We consider them as numbers in binary representation

$$\begin{array}{@{}rcl@{}} &&M_{1}=(g^{1}(a_{1}),g^{1}(a_{2}),g^{1}(a_{3}),\ldots, g^{1}(a_{N}))\\ &&M_{2}=(g^{2}(b_{1}),g^{2}(b_{2}),g^{2}(b_{3}),\ldots, g^{2}(b_{N}))\\ &&\cdots\\ &&M_{M}=(g^{M}(c_{1}),g^{M}(c_{2}),g^{M}(c_{3}),\ldots, g^{M}(c_{N})). \end{array} $$
(27)

Therefore, by using \(M\) parallel quantum systems, we have \(M\) numbers in binary representation, simultaneously. The speed of obtaining the \(M\) numbers is shown to outperform the classical case by a factor of \(M\). Finally, we calculate the product; M1 × M2 ×⋯ × M M . The speed of obtaining the product is shown to outperform the classical case by a factor of \(N\times M\).
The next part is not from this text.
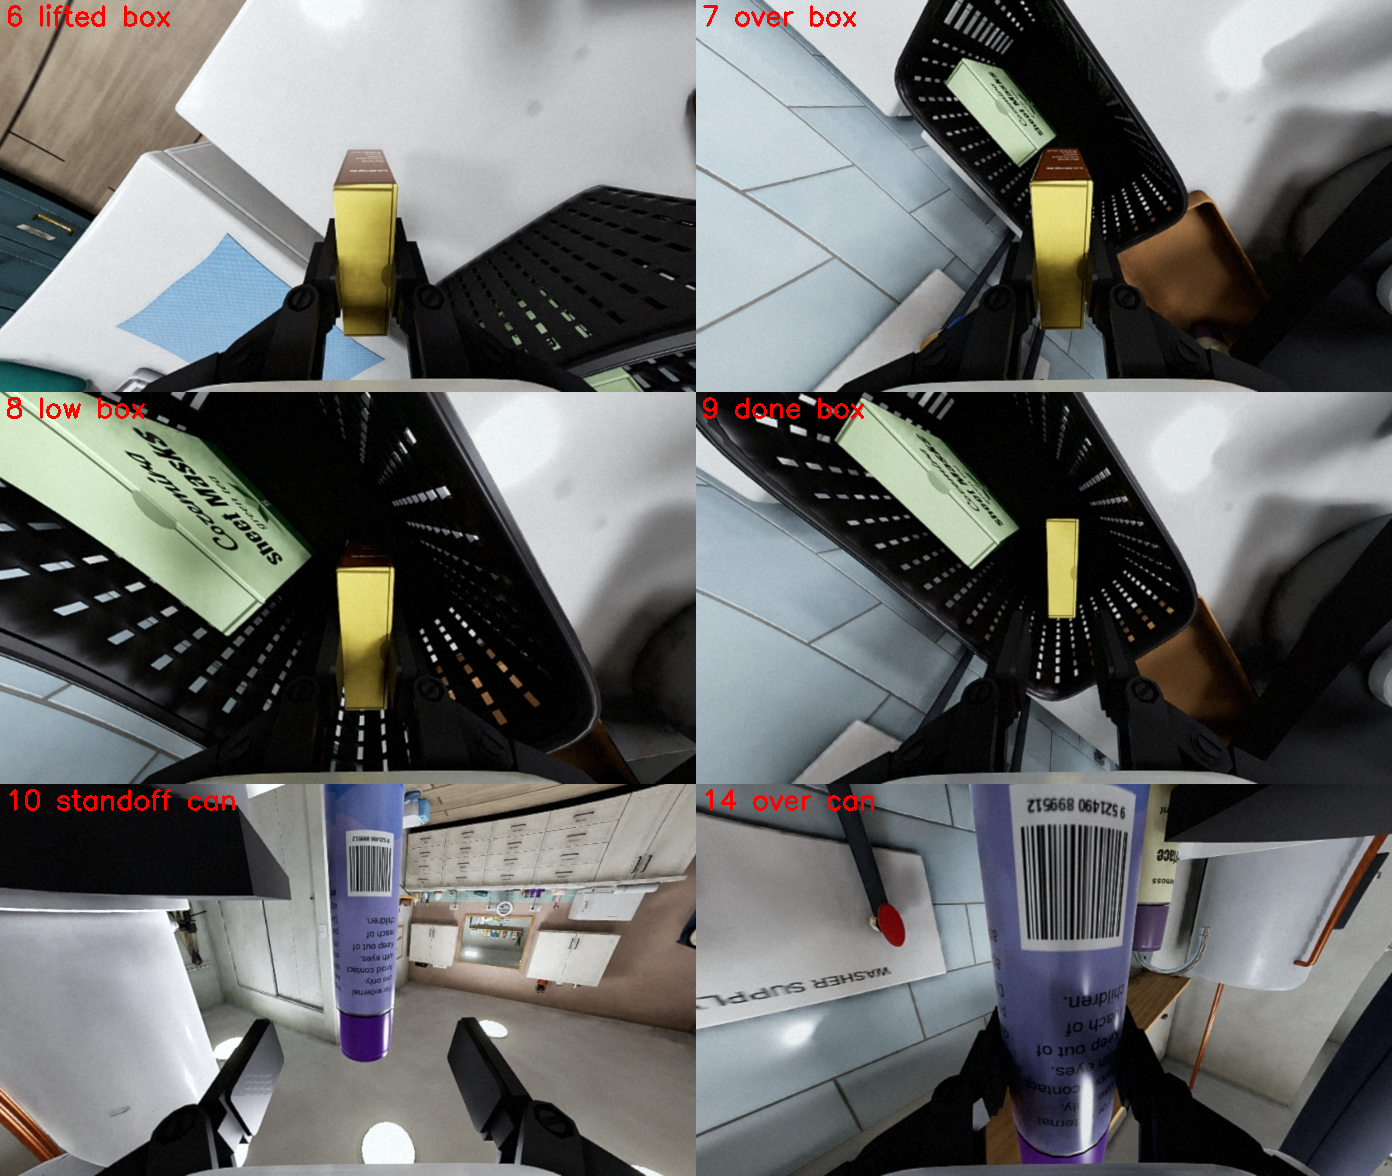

As an example, if \(N = 2\) and \(M = 3\), we may have

$$\begin{array}{@{}rcl@{}} (g^{1}(a_{1}),g^{1}(a_{2}))=(0,1)= 1 \end{array} $$
(28)
$$\begin{array}{@{}rcl@{}} (g^{2}(b_{1}),g^{2}(b_{2}))=(1,0)= 2 \end{array} $$
(29)
$$\begin{array}{@{}rcl@{}} (g^{3}(c_{1}),g^{3}(c_{2}))=(1,1)= 3 \end{array} $$
(30)

and we have

$$\begin{array}{@{}rcl@{}} &&(g^{1}(a_{1}),g^{1}(a_{2}))\times(g^{2}(b_{1}),g^{2}(b_{2}))\\ &&\times(g^{3}(c_{1}),g^{3}(c_{2}))= 1\times 2\times 3 = 6. \end{array} $$
(31)

An experimental evidence is very interesting and it is a further investigation.

4 Conclusions

In conclusion, we have presented a new method of more speedily calculating a multiplication by using the generalized Bernstein-Vazirani algorithm and many parallel quantum systems. Given the set of real values \(\{a_{1},a_{2},a_{3},\ldots ,a_{N}\}\) and a function \(g:\textbf {R}\rightarrow \{0,1\}\), we shall have determined the following values \(\{g(a_{1}),g(a_{2}),g(a_{3}),\ldots , g(a_{N})\}\) simultaneously. The speed of determining the values has been shown to outperform the classical case by a factor of \(N\). Next, we have considered it as a number in binary representation; M1 = (g(a1),g(a2),g(a3),…,g(a N )). By using \(M\) parallel quantum systems, we have had \(M\) numbers in binary representation, simultaneously. The speed of obtaining the \(M\) numbers has been shown to outperform the classical case by a factor of \(M\). Finally, we have calculated the product; \( M_{1}\times M_{2}\times \cdots \times M_{M}. \) The speed of obtaining the product has been shown to outperform the classical case by a factor of \(N\times M\).